研究課題
基盤研究(C)
近年、大規模で複雑な工学システムが社会において重要な役割を果たすようになってきており、当該システムの特性を確実かつ効率的に評価する手法を確立することが強く要請されている。評価手法は解析的手法とシミュレーション手法に大別できるが、計算精度を十分に確保する必要がある場合には、後者を採用するのが一般的である。この場合、漫然と網羅的にシミュレーションを実行したのでは、計算コストに見合うだけの評価結果を得ることができない。そこで、シミュレーションの実行とシステムの最も重要な特性評価関数の生成を他方の結果を反映しながら、交互に繰り返し、徐々に精度の高い関数を生成し、最終的に得られた関数を用いて当該特性を評価する手法を着想し、これを代表的な大規模・複雑系である電力系統に適用した。系統計画や運用上最も重要な特性である過渡安定度が主として故障除去時間と系統負荷によって支配されることに着目し、臨界故障除去時間関数CCT(W)を新たに定義した。ここで、CCT(Critical Fault Clearing Time)は臨界故障除去時間(これ以上故障を除去する時間が長くなると過渡安定度が損なわれ、発電機が脱調する限界の時間)、また、Wは系統負荷である。本研究では、シミュレーションを実行することにより生成した臨界故障除去時間関数を用いて過渡安定度を評価する手法を開発し、これをモデル系統に適用した。
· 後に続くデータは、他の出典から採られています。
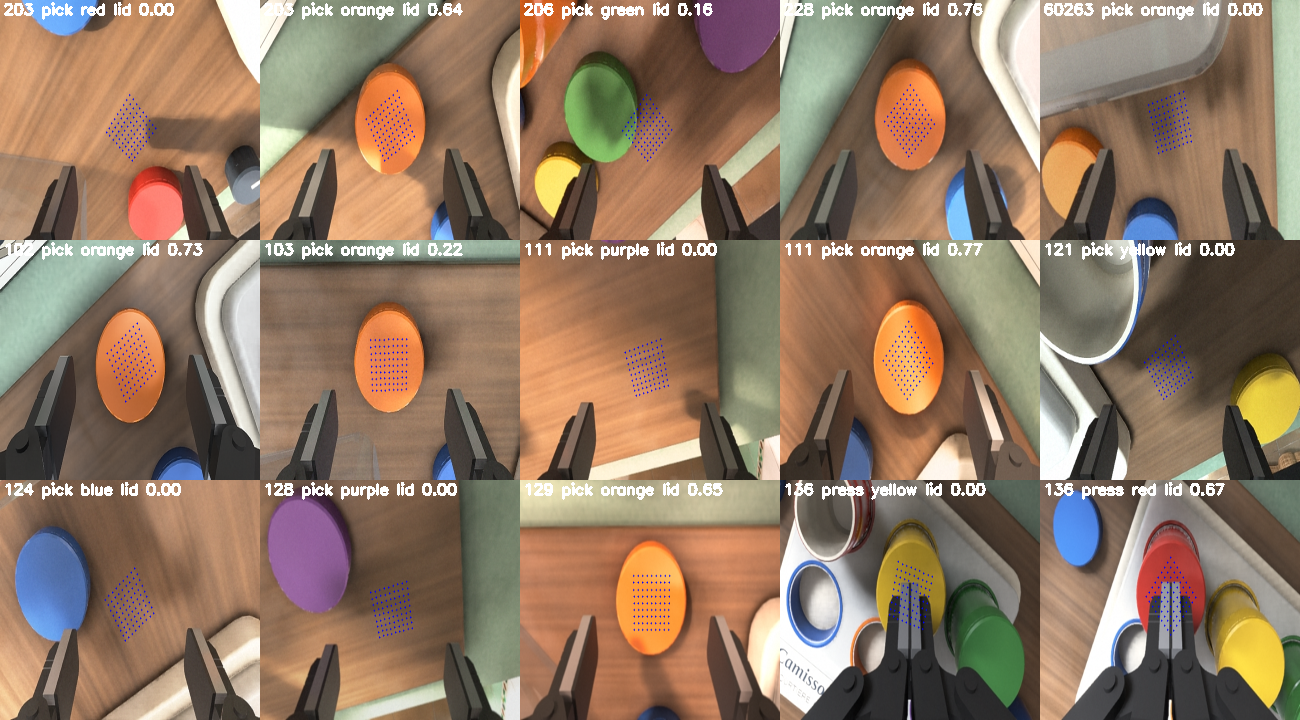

その結果、次の事項が明らかになった。(1)本手法を用いることにより過渡安定度を高精度かつ効率的に評価可能である。(2)本手法を利用することにより、過渡安定度に及ぼす系統構成、構成機器、制御系、保護系等の設計要素の影響を高精度かつ効率的に評価可能である。(3)本手法は上記特性を備えているため、実務に使用可能である。今後本手法をより多様な系統や設計要素に適用し、それらの結果に基づいて改良することにより、本手法の有効がさらに増すと期待できる。